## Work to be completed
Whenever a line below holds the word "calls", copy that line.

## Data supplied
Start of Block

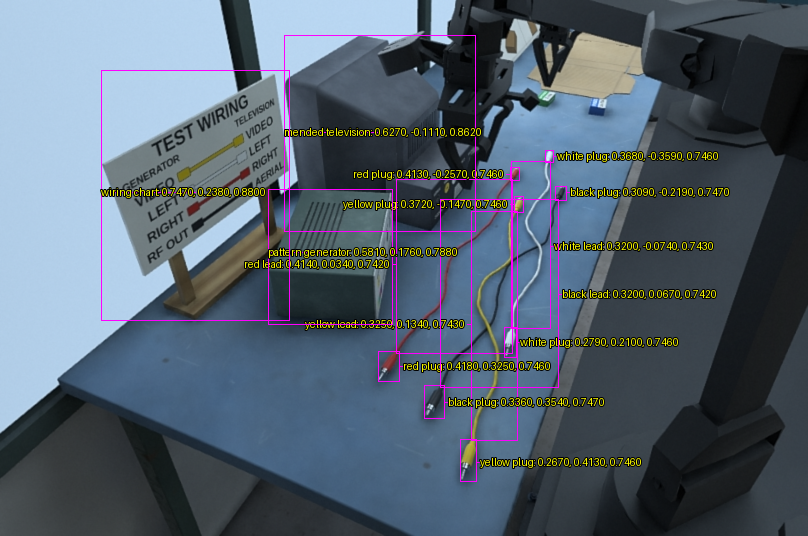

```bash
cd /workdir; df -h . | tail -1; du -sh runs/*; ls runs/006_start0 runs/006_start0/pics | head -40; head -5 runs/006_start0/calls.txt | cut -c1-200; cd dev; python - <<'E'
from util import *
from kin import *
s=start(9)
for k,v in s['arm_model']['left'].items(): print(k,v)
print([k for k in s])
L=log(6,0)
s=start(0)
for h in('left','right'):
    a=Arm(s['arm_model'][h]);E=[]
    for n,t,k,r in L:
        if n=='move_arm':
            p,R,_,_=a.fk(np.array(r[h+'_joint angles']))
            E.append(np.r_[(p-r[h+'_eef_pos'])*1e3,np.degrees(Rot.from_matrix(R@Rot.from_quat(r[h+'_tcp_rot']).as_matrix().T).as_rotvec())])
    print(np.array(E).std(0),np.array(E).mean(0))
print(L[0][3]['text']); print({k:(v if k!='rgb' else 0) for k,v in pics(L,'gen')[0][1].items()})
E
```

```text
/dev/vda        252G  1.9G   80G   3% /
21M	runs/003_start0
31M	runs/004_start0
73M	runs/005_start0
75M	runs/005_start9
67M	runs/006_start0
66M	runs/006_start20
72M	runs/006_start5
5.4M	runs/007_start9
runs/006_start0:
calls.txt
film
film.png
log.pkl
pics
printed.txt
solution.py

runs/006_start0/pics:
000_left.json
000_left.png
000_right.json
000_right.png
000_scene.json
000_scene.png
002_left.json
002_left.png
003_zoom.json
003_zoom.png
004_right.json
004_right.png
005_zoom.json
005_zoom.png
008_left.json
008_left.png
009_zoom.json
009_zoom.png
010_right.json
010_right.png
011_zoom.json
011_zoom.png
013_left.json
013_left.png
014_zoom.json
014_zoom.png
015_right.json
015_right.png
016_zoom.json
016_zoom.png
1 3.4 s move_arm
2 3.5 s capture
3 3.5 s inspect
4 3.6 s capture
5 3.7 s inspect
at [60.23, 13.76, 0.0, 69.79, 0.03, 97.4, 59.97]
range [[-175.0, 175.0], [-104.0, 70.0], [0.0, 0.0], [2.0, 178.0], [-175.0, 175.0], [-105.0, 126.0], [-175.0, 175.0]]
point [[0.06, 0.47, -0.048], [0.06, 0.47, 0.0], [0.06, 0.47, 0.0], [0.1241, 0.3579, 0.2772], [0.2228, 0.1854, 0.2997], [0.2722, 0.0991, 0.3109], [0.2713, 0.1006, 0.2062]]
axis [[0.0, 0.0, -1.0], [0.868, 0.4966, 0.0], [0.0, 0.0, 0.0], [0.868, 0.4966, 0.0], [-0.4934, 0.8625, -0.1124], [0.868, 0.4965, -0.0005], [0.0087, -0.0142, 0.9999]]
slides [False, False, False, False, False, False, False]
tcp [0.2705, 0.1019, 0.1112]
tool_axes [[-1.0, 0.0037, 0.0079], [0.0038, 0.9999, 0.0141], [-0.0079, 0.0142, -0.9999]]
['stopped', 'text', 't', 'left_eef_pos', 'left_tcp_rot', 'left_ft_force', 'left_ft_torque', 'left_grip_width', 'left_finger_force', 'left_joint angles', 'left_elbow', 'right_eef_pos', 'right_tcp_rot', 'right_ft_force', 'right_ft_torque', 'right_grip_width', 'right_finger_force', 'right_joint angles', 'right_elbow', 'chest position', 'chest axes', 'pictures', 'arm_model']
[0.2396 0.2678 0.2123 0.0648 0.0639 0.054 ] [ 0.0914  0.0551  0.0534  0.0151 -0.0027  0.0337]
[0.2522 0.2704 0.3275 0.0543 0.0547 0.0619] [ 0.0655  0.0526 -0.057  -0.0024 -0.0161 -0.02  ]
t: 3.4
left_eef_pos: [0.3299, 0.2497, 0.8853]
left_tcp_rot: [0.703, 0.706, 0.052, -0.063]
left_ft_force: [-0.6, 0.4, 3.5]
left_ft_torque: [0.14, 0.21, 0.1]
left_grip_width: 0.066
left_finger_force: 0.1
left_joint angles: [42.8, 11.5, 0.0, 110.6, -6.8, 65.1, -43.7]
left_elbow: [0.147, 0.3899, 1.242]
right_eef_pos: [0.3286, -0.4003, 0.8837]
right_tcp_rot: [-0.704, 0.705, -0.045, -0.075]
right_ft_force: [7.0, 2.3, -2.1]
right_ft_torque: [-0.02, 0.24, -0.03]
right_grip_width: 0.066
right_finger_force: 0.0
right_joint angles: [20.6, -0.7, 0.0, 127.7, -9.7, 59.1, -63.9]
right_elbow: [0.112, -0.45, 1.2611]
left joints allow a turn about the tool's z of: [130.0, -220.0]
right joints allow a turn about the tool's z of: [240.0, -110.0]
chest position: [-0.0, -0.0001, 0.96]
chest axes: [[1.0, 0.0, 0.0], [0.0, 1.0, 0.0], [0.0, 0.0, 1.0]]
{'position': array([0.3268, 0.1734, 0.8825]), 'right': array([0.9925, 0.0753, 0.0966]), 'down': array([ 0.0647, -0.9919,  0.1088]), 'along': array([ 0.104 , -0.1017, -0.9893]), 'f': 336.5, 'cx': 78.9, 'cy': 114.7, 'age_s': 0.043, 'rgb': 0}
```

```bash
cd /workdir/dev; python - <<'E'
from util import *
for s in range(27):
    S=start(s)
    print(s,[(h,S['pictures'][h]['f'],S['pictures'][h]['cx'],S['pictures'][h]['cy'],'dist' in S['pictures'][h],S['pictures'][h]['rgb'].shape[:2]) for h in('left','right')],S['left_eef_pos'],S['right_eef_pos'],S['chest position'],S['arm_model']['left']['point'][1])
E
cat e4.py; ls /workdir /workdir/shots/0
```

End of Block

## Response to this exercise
cd /workdir; df -h . | tail -1; du -sh runs/*; ls runs/006_start0 runs/006_start0/pics | head -40; head -5 runs/006_start0/calls.txt | cut -c1-200; cd dev; python - <<'E'
calls.txt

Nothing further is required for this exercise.